Everyone’s advice before studying abroad is always, “Make the most of it, because it all goes by too quickly.” But how exactly do you do that, and what are the easiest ways to make your experience more meaningful? After three semesters abroad, here are my top tips on making the most of this special experience.

Travel If you’re in Europe, budget airlines, trains, and bus systems will take you around the continent for a discounted rate. See as much of the world as you can, chances are, you’ll only have this opportunity a handful of times.


Spend time in your host country That said, it can be easy to spend every weekend in a new city when you’re abroad. Focus your energy on the country you chose to study in. Getting to know the culture, people, and environment of your chosen study abroad location is an experience you’ll always treasure.
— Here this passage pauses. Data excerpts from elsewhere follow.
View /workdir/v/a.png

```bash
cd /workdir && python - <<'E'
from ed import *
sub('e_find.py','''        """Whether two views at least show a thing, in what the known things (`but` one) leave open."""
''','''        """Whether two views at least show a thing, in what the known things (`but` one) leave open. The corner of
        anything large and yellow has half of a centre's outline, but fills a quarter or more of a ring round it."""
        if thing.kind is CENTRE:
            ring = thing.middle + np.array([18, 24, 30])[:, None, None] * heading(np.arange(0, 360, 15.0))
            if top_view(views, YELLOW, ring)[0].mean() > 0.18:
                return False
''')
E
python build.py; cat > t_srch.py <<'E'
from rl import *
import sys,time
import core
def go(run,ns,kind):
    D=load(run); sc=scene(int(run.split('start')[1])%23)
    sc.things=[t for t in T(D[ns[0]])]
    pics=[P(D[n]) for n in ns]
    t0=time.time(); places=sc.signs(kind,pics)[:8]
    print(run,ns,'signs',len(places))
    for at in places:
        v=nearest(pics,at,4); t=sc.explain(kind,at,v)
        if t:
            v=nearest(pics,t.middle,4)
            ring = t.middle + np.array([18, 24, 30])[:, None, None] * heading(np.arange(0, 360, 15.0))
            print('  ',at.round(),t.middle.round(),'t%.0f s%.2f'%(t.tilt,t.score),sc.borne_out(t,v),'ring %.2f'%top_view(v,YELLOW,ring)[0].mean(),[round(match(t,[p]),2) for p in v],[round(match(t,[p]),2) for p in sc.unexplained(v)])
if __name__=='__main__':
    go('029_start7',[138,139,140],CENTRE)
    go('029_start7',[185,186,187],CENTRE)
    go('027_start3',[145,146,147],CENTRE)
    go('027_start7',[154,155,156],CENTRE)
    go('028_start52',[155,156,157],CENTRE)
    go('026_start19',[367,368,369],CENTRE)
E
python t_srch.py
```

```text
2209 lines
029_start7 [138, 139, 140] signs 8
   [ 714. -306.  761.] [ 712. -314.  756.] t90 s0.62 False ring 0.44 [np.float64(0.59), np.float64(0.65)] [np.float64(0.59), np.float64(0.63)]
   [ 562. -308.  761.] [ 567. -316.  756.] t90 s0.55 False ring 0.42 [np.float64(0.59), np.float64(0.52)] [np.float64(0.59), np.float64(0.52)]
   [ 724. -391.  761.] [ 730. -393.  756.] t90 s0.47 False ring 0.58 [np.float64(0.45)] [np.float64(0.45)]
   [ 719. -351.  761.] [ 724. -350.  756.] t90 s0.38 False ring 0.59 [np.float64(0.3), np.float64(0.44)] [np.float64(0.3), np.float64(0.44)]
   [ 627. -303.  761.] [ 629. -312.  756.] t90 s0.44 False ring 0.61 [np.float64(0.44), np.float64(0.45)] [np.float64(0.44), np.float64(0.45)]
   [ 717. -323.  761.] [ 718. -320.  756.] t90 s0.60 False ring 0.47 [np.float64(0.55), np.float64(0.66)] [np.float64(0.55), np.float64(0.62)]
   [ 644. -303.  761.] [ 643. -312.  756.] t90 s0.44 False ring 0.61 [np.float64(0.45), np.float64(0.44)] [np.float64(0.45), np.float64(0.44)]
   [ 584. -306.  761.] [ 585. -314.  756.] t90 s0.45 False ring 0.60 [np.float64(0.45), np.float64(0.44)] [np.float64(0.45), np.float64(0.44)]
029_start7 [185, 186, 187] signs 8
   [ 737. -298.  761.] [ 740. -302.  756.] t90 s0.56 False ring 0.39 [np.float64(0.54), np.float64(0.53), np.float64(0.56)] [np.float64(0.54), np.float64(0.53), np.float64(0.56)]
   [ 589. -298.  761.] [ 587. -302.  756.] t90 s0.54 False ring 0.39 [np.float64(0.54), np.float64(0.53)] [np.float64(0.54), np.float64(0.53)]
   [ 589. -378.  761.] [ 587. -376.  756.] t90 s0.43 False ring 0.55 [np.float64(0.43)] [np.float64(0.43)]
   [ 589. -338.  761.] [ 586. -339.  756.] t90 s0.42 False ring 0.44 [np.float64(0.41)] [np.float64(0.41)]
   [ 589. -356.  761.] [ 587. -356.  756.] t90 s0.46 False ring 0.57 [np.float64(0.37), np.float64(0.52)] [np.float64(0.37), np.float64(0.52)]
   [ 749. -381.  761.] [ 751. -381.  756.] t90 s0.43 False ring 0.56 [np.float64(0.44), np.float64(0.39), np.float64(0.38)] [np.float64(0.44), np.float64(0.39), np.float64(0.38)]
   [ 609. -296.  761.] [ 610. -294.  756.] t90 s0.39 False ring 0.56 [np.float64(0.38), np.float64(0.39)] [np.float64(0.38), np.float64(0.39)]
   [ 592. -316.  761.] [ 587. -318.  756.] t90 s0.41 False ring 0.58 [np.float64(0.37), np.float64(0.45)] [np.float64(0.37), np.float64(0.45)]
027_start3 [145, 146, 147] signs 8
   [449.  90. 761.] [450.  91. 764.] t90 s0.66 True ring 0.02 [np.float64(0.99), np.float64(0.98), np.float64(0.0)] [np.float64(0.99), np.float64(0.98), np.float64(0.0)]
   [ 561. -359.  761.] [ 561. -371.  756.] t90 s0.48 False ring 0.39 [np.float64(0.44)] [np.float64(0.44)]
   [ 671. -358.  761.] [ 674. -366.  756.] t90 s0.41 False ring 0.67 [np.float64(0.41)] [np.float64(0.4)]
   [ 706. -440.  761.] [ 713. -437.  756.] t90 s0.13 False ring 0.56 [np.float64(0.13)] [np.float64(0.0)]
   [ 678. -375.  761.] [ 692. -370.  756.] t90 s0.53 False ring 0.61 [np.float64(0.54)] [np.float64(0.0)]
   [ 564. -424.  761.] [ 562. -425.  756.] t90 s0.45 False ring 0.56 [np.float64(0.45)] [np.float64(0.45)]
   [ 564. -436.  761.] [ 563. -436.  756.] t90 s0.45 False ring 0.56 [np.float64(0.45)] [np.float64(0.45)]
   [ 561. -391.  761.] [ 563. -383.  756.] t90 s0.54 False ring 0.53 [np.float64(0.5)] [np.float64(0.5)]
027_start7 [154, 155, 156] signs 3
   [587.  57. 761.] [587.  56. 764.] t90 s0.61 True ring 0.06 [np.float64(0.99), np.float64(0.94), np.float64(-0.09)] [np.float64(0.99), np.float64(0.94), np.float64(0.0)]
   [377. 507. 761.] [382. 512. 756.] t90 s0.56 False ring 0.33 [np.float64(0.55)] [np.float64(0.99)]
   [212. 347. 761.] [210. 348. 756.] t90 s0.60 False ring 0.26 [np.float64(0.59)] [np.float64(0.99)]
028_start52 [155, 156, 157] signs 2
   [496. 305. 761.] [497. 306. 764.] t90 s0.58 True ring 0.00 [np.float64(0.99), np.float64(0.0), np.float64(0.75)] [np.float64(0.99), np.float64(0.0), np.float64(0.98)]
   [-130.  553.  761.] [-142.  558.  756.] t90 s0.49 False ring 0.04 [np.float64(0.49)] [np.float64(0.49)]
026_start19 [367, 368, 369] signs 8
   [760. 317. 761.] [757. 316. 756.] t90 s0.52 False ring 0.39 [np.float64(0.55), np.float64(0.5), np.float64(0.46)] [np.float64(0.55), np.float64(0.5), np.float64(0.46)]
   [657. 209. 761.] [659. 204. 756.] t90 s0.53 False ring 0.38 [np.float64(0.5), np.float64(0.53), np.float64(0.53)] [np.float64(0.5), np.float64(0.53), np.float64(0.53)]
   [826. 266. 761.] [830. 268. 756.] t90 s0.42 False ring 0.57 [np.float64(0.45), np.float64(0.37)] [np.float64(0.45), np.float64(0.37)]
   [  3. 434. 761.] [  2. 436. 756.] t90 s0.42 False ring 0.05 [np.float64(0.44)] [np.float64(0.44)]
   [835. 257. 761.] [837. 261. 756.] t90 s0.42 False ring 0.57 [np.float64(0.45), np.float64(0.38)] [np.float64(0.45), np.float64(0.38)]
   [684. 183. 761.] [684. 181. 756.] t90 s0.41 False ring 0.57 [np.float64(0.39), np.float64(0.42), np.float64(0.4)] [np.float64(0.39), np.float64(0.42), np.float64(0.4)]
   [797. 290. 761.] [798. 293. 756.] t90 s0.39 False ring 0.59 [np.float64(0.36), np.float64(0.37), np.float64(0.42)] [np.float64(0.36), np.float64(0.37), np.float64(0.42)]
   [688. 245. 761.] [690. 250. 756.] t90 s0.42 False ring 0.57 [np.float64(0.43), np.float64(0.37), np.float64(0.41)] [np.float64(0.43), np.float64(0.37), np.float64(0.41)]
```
Eat local Skip McDonald’s! One of my personal guidelines for being abroad is to never spend money on a meal that you could get at home. If you’re on a budget, try some street food in your new country. Between haggis in Scotland, and stroopwaffels in Amsterdam, the local street cuisine is always exciting and top-notch.


Put down the phone Yes, it’s tempting to Instagram every meal or major tourist attraction, but life is only measured in moments. Looking back, you’ll be glad you seized every opportunity for new adventures instead of worrying about the amount of likes on a photo. Be sure to be living for yourself and not your social media followers. Be wholly present in your new surroundings.

Engage with locals It’s tempting to stay comfortable within your group that you studied abroad with, and only travel and socialize with a familiar cohort. In order to maximize your study abroad experience, it’s crucial to get to know the local people and customs. Life begins at the end of your comfort zone.


4 thoughts on “Five little ways to make the most of study abroad

  1. Both times I’ve lived abroad (currently fast approaching the end of my second stint in France), I’ve found that time has a nasty habit of speeding up right at the end! I travelled a lot more the first time I lived abroad – mostly within France, but also to other neighbouring countries – but this time I didn’t have so much free time, so a lot of my time has been spent exploring the city I’m based in. (Though no hard feelings on that one, as Lyon is a beautiful city!) I’m impressed that you tried haggis as most Brits can’t stomach the thought of it – I tried it several years ago, and haven’t eaten it since!


    1. Hi Rosie! I definitely agree with that, it goes all too quickly. I have seen a little bit of France (Biarritz and Paris) and am dying to see Lyon!

      Liked by 1 person

      1. Time flies when you’re having fun, as the saying goes! I’ve never been to Biarritz, but have heard good things about it. Lyon’s great – an ideal weekend city break, but you could easily spend more time in the area and explore other towns, vineyards, natural parks etc.